I explained about the dinner we had while she munched down on her waffle cone. “Pops didn’t give me much of a choice. As shallow as it sounds, I’d be fucked if I was cut off. I’ve never done anything except work for my parents.”

“Let me get this straight,” she said and licked her fingers. “No partying. No womanizing. No bad anything.”

“That’s pretty much it.” I grimaced.

“Usually I’d say that all work and no play quote, but it sounds like you’ve been balanced on the play side for too long, so this might even it out.”

“I’m not all bad, you know.”

“Yeah? I don’t see you feeding homeless people.”

I laughed. “I do good stuff for people. I prefer to keep it to myself. That’s all.”

She held her hands out at her sides and stopped walking. “Brett, how am I supposed to help you if you’re apparently hiding good deeds?”
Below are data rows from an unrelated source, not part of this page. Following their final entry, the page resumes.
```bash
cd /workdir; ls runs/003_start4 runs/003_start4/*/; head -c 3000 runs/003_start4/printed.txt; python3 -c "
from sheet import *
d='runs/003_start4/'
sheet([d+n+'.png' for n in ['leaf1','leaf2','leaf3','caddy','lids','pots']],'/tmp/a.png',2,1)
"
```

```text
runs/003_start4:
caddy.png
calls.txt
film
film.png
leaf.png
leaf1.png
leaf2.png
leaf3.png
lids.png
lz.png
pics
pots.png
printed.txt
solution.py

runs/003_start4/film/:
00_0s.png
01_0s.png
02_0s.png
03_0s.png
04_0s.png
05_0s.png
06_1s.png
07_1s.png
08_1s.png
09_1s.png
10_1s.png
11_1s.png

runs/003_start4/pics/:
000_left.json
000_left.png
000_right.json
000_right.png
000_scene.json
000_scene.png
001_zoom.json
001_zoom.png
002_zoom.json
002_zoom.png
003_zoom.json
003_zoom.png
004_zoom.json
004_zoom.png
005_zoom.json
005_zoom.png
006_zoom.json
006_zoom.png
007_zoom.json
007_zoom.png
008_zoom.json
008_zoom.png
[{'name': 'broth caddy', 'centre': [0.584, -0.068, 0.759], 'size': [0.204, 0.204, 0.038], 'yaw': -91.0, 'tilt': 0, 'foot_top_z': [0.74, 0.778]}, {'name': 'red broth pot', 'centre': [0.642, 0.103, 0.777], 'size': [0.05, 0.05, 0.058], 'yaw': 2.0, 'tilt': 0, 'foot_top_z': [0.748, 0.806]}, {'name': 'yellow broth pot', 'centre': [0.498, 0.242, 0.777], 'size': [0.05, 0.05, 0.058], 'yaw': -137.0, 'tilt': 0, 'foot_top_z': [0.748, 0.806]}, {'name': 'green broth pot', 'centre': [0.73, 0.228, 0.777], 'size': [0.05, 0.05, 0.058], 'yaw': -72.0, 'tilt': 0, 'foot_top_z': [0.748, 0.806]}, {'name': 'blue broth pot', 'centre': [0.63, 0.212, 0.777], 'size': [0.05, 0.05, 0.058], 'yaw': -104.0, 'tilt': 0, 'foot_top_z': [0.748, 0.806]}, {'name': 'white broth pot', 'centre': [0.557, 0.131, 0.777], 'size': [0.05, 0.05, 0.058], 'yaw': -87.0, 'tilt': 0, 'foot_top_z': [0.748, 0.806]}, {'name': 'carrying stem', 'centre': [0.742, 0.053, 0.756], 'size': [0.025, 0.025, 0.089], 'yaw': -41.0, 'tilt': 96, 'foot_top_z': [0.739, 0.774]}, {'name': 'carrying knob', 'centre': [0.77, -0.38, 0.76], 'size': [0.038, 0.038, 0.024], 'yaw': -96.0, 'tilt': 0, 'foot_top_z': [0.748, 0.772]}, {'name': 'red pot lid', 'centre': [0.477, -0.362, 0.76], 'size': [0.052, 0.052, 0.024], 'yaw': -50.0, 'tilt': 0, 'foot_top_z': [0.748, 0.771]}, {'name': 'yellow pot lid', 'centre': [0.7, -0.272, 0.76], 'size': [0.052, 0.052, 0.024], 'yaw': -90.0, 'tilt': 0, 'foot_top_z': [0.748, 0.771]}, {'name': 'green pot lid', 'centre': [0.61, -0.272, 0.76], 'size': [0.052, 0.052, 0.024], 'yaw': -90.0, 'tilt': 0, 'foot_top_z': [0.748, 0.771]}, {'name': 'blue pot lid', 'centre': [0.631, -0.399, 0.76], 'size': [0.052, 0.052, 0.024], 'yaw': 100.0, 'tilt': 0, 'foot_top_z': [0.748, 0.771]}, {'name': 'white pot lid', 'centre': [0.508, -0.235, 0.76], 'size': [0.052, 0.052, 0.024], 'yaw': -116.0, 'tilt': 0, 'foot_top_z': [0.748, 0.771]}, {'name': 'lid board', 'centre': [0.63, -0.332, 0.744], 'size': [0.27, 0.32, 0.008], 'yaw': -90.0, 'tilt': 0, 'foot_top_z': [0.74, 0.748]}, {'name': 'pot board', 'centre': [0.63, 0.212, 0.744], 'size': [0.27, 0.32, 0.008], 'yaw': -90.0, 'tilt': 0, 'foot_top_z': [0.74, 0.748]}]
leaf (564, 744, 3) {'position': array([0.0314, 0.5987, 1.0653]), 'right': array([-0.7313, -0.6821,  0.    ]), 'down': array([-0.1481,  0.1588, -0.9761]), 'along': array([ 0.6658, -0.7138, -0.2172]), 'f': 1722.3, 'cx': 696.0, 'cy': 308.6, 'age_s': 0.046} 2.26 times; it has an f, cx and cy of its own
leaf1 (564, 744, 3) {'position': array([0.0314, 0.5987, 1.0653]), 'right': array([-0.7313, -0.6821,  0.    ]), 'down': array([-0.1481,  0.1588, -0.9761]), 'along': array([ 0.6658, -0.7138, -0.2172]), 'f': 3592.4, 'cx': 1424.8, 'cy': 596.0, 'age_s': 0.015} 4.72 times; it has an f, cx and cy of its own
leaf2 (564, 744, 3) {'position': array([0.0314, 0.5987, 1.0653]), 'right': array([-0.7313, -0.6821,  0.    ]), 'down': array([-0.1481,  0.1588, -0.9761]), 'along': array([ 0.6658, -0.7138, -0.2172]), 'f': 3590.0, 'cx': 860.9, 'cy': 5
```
“I’m not hiding it.” I ran my hand through my hair. “I just don’t talk about it.”

“Why not?”

Do I have to have a reason? “Because I just don’t. It wouldn’t make a difference to how people view me, so there’s no point. I don’t do good stuff for myself. I do it because somebody needs to.”

Lani looked up at me. Her head was slightly tilted to the side, and there was a dark curiosity in her eyes. I could sense that she wanted to push me, but I looked at her firmly.

She sighed and rolled her eyes. “I bet it would make a difference. If you really...Never mind.”

“If I really what?”

“Nothing.” She smiled, but her heart wasn’t in this one.

“No.” I darted around her so she couldn’t walk any further.